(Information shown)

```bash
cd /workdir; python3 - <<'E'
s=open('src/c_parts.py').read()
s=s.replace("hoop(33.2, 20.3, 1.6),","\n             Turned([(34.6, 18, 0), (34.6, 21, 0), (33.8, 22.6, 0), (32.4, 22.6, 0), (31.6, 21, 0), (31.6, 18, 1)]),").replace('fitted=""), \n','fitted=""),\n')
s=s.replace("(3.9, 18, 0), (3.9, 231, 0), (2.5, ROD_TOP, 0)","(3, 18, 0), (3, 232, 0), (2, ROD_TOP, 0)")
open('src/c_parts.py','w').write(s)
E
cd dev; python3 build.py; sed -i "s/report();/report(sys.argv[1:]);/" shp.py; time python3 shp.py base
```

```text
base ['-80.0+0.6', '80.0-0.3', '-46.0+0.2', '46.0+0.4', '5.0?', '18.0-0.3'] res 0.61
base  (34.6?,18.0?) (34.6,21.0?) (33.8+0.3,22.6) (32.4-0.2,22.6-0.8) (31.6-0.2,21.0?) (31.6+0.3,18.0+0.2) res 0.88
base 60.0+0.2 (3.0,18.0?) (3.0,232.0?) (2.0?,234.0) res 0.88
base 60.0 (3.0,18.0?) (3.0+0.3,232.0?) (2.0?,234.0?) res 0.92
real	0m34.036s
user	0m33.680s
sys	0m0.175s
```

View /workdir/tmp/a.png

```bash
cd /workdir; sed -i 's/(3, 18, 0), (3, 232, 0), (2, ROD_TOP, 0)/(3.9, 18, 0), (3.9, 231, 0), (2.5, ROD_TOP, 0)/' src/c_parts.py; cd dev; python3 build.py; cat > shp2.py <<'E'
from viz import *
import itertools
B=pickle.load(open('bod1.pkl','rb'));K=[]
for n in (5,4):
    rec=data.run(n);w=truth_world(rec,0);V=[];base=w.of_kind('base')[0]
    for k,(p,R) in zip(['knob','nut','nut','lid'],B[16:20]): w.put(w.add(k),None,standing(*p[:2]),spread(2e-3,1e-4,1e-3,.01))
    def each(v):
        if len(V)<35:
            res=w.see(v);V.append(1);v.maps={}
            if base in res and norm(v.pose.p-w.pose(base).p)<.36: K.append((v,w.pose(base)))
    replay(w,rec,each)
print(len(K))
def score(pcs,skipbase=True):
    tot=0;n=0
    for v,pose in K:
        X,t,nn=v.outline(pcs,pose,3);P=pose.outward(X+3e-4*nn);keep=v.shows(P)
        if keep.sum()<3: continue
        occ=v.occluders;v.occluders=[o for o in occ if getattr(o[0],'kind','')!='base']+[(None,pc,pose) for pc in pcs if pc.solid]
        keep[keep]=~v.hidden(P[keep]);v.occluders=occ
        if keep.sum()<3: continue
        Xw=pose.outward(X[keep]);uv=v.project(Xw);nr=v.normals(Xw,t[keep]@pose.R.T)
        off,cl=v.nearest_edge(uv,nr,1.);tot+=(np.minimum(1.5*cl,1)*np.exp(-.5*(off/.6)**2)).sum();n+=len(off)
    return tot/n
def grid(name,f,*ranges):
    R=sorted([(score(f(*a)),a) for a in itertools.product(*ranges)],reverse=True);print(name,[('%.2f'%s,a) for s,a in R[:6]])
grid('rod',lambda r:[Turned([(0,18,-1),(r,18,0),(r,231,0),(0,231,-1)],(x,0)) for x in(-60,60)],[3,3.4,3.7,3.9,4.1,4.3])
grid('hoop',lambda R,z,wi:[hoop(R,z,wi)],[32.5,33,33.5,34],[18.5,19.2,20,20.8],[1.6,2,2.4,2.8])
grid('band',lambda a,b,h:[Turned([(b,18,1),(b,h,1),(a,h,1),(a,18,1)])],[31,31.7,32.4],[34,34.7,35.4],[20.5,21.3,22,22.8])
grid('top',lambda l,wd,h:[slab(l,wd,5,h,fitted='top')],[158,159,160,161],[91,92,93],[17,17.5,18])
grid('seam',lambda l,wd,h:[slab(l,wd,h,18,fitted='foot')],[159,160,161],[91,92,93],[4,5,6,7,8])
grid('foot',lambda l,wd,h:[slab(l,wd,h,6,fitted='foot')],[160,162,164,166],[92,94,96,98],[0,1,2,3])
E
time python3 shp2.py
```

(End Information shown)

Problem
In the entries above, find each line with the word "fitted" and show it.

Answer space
s=s.replace("hoop(33.2, 20.3, 1.6),","\n             Turned([(34.6, 18, 0), (34.6, 21, 0), (33.8, 22.6, 0), (32.4, 22.6, 0), (31.6, 21, 0), (31.6, 18, 1)]),").replace('fitted=""), \n','fitted=""),\n')
grid('top',lambda l,wd,h:[slab(l,wd,5,h,fitted='top')],[158,159,160,161],[91,92,93],[17,17.5,18])
grid('seam',lambda l,wd,h:[slab(l,wd,h,18,fitted='foot')],[159,160,161],[91,92,93],[4,5,6,7,8])
grid('foot',lambda l,wd,h:[slab(l,wd,h,6,fitted='foot')],[160,162,164,166],[92,94,96,98],[0,1,2,3])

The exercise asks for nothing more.